Global solution branches for p-Laplacian boundary value problems

We study global continua of positive solutions of the boundary value problem -Δpu=λ(1+uq) in a bounded smooth domain Ω⊂Rn with zero Dirichlet boundary conditions. For subcritical q we show that an unbounded continuum of positive solutions exists with the property that for every λ∈(0,λ*) at least two solutions exist but for λ>λ* no solution exists. In contrast we show for supercritical q that uniqueness holds for small positive λ. We prove our multiplicity result via a topological degree argument and a priori bounds combining recent results of Brock (Proc. Indian Acad. Sci. Math.
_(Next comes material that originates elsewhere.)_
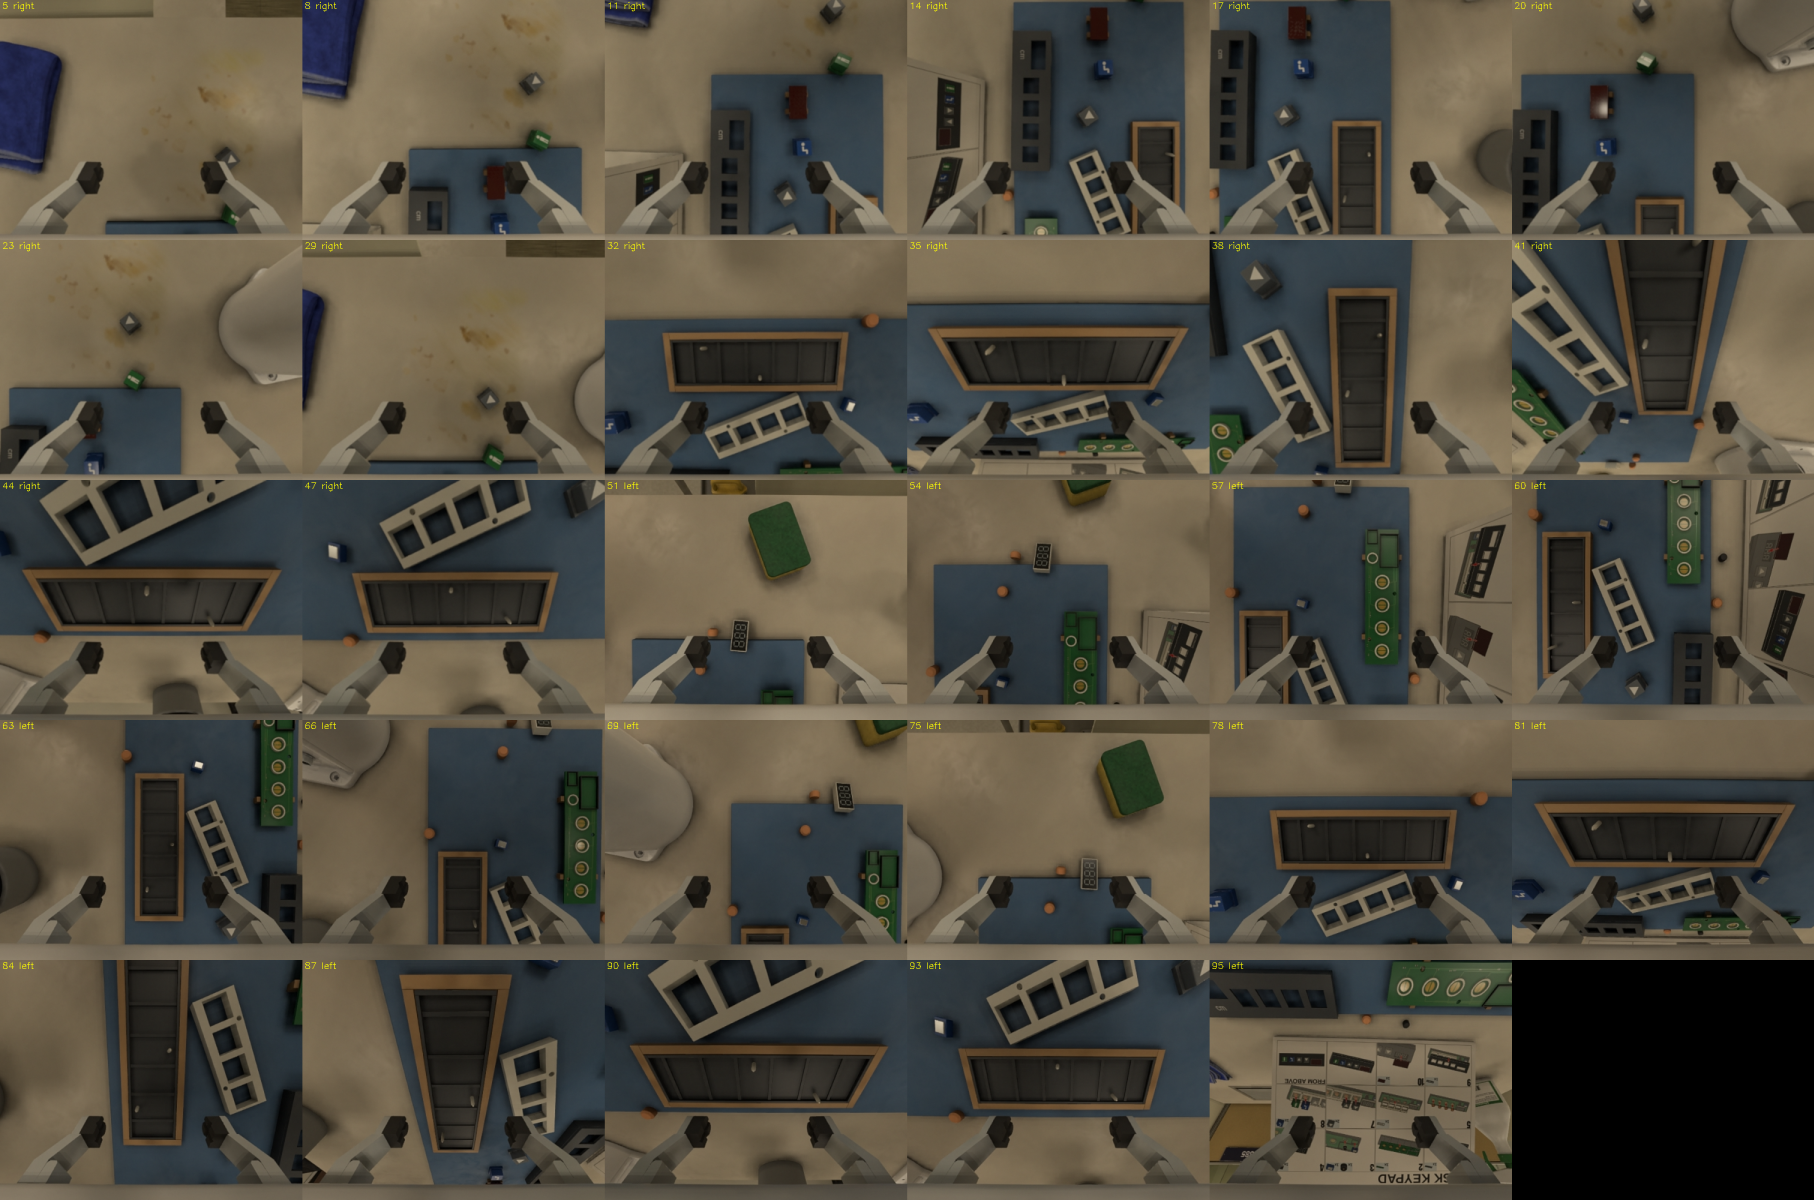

Sci. 110 (2000) 157-204; Continuous rearrangement and symmetry of solutions of elliptic problems, Habilitation Thesis, Leipzig, 1998, 129 pp.), Damascelli and Pacella (Ann. Scuola Norm. Sup. Pisa Cl. Sci. 26 (1998) 689-707) and Serrin and Zou (Acta Math. 189 (2002) 79-142). The uniqueness result for supercritical q is proven by a Pohožaev-type identity and a new weighted Poincaré inequality of Fleckinger and Takač (Adv. Differential Equations (7) (2002) 951-971).